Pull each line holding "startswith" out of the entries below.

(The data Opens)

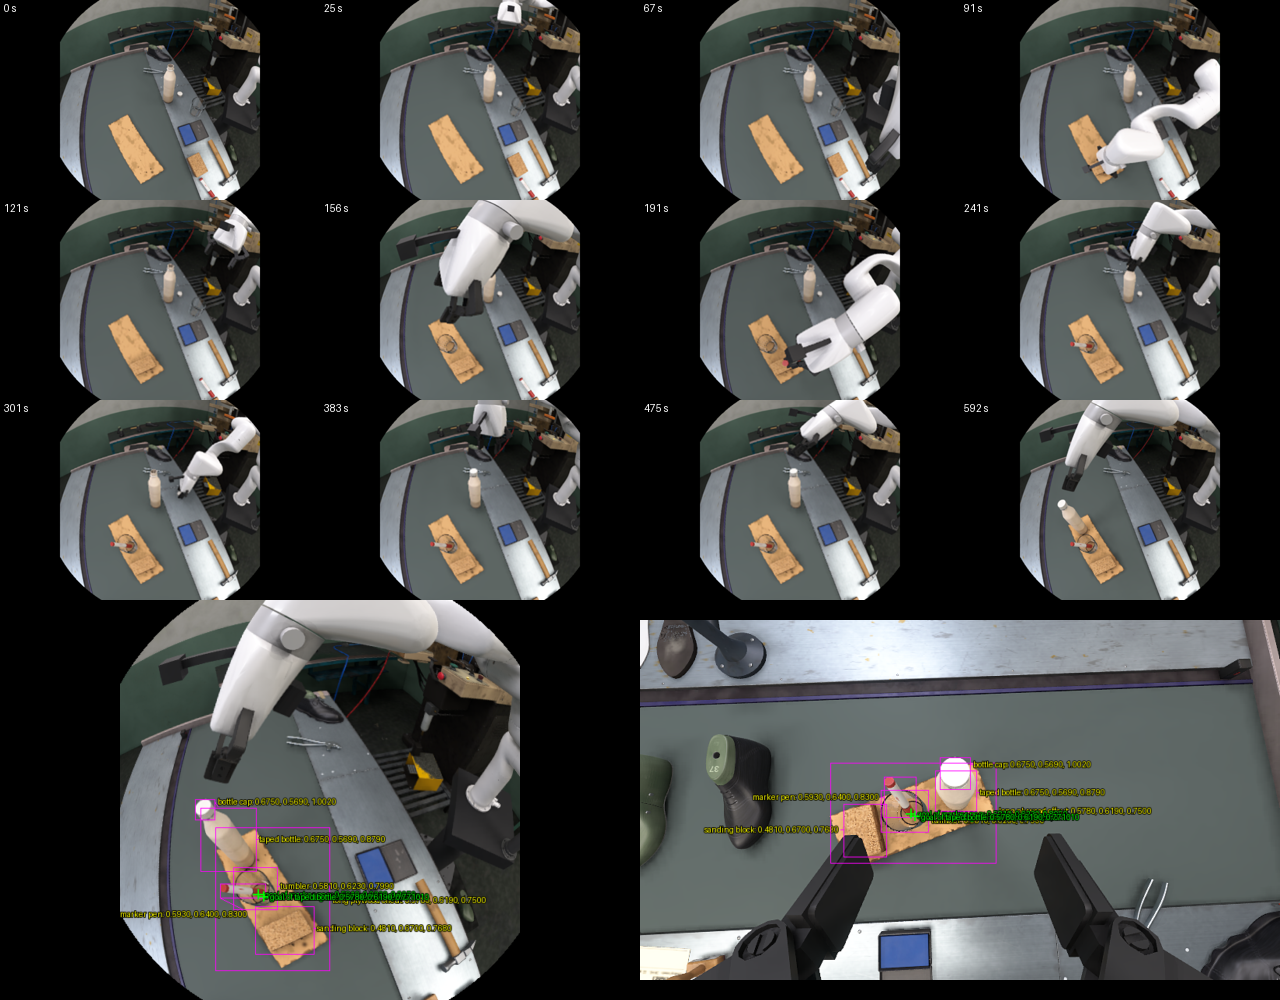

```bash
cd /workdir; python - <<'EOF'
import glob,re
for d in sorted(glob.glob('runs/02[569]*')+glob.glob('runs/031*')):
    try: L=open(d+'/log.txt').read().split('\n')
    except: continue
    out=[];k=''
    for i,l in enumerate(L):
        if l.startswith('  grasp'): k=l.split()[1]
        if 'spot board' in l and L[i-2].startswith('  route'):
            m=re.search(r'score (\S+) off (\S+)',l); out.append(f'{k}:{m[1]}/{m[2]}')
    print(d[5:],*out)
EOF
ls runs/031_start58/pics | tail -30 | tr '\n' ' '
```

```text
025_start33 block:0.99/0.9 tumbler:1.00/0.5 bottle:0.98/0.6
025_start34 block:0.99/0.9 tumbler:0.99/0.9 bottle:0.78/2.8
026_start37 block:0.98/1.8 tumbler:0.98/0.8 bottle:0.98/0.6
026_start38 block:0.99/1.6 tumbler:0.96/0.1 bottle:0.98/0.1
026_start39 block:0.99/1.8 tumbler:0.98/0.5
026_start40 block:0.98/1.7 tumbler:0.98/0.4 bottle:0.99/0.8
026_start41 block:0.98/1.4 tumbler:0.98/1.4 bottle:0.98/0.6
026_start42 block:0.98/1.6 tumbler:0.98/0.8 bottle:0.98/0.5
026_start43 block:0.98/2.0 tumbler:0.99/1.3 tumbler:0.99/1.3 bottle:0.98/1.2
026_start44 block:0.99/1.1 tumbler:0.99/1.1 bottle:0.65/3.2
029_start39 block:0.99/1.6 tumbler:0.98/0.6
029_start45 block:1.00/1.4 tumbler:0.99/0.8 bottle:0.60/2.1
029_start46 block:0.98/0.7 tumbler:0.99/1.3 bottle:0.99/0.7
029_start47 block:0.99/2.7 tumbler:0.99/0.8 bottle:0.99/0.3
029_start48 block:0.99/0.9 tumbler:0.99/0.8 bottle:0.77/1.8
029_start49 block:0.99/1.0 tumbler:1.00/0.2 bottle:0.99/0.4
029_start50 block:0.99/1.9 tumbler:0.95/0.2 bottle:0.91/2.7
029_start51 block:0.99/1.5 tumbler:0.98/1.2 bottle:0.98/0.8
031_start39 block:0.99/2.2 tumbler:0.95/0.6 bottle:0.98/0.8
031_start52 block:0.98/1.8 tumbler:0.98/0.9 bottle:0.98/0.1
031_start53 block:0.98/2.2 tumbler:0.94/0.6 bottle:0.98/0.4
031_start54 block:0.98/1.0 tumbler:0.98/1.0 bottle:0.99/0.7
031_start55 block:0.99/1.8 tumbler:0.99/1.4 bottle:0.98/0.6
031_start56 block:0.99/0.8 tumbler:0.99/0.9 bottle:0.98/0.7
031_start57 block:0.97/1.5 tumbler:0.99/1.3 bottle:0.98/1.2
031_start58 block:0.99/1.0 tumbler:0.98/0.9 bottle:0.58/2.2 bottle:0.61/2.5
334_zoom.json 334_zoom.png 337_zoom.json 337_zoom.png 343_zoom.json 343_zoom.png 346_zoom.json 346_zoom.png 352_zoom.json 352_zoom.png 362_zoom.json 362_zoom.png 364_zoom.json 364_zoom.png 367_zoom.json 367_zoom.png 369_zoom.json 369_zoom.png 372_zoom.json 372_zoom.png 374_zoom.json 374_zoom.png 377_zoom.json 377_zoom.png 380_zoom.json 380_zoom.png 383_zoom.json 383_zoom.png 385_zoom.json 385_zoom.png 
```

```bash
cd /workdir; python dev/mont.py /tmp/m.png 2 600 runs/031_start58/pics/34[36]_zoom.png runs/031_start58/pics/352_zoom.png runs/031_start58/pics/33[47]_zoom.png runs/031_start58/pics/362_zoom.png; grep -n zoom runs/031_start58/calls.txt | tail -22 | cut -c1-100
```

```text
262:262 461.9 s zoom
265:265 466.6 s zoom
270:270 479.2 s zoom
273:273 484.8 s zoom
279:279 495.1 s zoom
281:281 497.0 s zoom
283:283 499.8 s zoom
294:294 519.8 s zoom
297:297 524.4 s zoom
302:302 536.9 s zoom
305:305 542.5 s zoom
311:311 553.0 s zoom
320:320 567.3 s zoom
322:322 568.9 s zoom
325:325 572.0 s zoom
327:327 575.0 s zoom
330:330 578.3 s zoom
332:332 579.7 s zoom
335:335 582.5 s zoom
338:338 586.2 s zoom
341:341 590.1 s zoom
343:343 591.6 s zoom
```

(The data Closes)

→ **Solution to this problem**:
        if l.startswith('  grasp'): k=l.split()[1]
        if 'spot board' in l and L[i-2].startswith('  route'):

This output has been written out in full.